In September 2016, he made an appearance on the Today program to support his album Angelic 2 the Core, which sparked backlash for its unusual nature. Following the Today show appearance Feldman had an interview with The Hollywood Reporter where he discussed the creation of Corey's Angels. He said he met women at the Playboy Mansion who had dreams of acting and singing and stated, "I like helping them...to help girls who were kind of lost and needed help to find their way".

He described the situation as a "360 management, development and production entity". He added that they sought out girls who were 18 and who he thought were "virtuous, and honest and loyal". Feldman was asked about a contract shown in the Celebrity Wife Swap episode, and he stated, while it was not entirely real, "there are certain rules that we have. That's what they based that contract on." Feldman stated the point of the organization is to see "if we could get in and mold them while they're still young and impressionable, while they're moldable, so to speak, we can help them make the right choices." Feldman denied any allegations that the company was degrading to women.

In October 2017, Feldman and his Corey's Angels bandmates were pulled over and arrested in Louisiana. Mitchell was in possession of Xanax. Feldman and his security guards received misdemeanor charges and were immediately released after paying fines. The other Corey's Angels bandmates, including Mitchell, were booked into jail and had to post bond. All of Feldman's Corey Angel's bandmates were released after posting bond overnight.

==Personal life==
Feldman stated that he began the "Emancipation Proclamation in Hollywood" at age 15, when he was granted emancipation from his parents. He stated that he was worth $1 million by age 15, and by the time the judge ordered the bank records to be supplied, only $40,000 remained.

On March 28, 2018, Feldman claimed that he received a small puncture wound and admitted himself to a hospital. It was later reported by the police that he had no lacerations.

Feldman is a Democrat and an advocate for animal welfare and animal rights; he has adhered to a vegetarian diet since his youth. He appeared with his second wife in a PETA ad campaign promoting vegetarianism. He was awarded the Paws of Fame Award by the Wildlife WayStation for his dedication to animal rights. Feldman holds beliefs in the paranormal.

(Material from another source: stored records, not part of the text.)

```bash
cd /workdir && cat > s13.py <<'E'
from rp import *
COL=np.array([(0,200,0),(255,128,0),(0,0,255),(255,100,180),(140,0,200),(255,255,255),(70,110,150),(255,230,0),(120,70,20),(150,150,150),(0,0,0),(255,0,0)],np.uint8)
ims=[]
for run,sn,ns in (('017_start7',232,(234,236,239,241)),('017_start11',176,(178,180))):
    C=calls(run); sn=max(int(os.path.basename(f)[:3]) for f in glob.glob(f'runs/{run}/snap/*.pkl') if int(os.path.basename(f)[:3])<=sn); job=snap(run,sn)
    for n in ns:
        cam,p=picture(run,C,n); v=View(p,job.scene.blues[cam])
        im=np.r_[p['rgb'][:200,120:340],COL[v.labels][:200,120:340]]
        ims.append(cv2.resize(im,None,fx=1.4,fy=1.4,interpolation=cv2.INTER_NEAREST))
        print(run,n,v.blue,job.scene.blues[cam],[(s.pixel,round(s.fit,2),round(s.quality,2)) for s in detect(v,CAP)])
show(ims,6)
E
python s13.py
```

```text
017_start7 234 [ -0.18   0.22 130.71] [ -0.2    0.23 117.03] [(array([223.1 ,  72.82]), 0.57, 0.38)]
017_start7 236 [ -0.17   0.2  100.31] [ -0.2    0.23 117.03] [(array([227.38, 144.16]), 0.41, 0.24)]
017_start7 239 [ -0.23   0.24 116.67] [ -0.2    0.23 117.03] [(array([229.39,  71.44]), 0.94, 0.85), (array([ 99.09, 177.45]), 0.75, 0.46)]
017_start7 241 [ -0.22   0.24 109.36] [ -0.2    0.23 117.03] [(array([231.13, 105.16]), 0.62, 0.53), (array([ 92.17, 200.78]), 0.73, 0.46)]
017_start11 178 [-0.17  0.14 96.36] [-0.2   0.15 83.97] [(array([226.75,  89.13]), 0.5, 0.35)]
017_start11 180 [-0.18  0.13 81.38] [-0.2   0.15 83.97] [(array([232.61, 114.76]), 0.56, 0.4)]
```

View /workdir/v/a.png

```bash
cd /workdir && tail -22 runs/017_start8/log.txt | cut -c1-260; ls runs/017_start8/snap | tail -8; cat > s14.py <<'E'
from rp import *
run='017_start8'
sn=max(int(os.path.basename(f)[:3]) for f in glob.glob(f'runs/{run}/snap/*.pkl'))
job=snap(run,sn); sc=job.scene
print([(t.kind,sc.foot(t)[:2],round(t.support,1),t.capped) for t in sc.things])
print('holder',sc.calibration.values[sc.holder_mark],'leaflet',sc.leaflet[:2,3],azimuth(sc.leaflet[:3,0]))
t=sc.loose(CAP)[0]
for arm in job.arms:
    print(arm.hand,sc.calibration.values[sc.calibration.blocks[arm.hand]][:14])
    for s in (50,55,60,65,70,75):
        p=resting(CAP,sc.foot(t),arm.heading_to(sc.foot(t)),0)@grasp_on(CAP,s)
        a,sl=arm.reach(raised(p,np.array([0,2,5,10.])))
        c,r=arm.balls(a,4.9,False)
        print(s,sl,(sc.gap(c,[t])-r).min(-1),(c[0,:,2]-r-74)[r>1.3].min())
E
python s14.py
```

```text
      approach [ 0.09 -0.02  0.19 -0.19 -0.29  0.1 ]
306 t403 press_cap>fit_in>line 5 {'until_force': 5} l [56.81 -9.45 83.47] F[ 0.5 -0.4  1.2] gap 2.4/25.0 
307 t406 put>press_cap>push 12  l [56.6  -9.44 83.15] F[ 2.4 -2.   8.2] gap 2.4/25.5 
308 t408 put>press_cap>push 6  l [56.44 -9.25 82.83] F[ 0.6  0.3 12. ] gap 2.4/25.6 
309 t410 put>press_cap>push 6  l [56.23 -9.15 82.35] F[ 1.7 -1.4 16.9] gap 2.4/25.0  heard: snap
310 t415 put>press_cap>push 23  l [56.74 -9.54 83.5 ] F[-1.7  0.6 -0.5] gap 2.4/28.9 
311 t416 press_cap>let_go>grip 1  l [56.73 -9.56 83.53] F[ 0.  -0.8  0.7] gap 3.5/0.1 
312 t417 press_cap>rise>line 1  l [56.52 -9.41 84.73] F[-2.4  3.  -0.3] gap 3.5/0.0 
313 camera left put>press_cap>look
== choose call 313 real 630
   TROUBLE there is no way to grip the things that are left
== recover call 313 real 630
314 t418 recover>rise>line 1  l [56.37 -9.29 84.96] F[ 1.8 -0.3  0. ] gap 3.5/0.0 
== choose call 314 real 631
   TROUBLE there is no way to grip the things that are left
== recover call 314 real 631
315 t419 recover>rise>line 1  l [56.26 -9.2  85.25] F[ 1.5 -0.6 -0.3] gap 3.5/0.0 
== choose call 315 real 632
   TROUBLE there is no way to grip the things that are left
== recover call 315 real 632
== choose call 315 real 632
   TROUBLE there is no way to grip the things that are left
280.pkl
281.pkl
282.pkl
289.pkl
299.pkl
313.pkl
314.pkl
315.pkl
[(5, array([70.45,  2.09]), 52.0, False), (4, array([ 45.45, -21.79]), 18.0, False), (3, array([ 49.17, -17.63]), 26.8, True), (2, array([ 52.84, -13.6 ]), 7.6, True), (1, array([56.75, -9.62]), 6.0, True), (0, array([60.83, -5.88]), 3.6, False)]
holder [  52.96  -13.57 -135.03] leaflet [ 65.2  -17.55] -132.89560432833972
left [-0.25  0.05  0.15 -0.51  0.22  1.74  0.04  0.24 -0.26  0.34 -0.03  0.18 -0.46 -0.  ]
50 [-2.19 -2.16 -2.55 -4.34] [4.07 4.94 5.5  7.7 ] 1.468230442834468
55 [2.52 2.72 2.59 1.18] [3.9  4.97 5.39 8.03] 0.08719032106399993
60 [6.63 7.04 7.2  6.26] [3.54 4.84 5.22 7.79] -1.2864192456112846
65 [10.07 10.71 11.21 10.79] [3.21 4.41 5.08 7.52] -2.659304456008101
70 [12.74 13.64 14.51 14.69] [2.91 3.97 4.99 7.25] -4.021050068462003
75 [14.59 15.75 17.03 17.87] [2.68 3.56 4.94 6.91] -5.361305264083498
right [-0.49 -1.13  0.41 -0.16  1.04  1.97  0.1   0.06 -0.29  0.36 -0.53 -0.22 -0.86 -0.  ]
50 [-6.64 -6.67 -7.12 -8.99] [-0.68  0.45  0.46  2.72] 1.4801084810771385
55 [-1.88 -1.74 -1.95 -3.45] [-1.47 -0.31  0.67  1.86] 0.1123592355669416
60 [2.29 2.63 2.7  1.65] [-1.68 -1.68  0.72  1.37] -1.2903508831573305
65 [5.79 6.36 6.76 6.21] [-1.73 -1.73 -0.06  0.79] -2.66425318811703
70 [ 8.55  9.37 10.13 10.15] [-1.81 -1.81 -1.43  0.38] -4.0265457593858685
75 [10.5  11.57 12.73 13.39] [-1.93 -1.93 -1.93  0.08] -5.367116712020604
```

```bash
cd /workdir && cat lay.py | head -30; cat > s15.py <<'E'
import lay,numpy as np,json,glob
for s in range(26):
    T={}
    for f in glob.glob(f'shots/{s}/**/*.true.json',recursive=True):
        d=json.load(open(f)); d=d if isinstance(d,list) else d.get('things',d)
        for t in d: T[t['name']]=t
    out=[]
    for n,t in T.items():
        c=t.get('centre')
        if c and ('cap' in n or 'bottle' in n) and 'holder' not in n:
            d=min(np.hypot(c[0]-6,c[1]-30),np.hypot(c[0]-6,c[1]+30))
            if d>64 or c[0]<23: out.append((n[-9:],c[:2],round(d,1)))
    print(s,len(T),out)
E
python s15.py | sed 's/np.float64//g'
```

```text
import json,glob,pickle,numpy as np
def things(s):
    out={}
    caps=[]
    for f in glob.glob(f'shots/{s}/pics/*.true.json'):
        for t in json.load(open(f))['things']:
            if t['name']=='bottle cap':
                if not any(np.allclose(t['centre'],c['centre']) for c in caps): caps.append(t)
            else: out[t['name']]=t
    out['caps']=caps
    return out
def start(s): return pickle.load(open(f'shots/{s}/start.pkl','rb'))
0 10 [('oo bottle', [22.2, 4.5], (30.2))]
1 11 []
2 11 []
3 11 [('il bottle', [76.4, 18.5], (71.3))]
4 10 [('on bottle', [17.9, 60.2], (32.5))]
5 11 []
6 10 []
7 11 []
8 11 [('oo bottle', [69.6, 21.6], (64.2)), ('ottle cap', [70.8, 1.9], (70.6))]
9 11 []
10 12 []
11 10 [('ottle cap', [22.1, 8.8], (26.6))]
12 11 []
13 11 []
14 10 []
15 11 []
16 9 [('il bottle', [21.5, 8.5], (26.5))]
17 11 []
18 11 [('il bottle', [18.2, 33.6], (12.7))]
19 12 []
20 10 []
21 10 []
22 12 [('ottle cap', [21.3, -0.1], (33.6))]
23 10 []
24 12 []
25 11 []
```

=== Drug and alcohol abuse ===
Feldman has spoken publicly about his struggles with drug addiction and alcoholism, which he said started due to abuse from his mother and his sexual abuse while in the film industry. In September 1990, he was charged with possession of heroin, in his second narcotics-related charge since March 1990. In October 1990, Feldman entered a live-in drug program. In December 1990, he was suspended from the program for rules violations.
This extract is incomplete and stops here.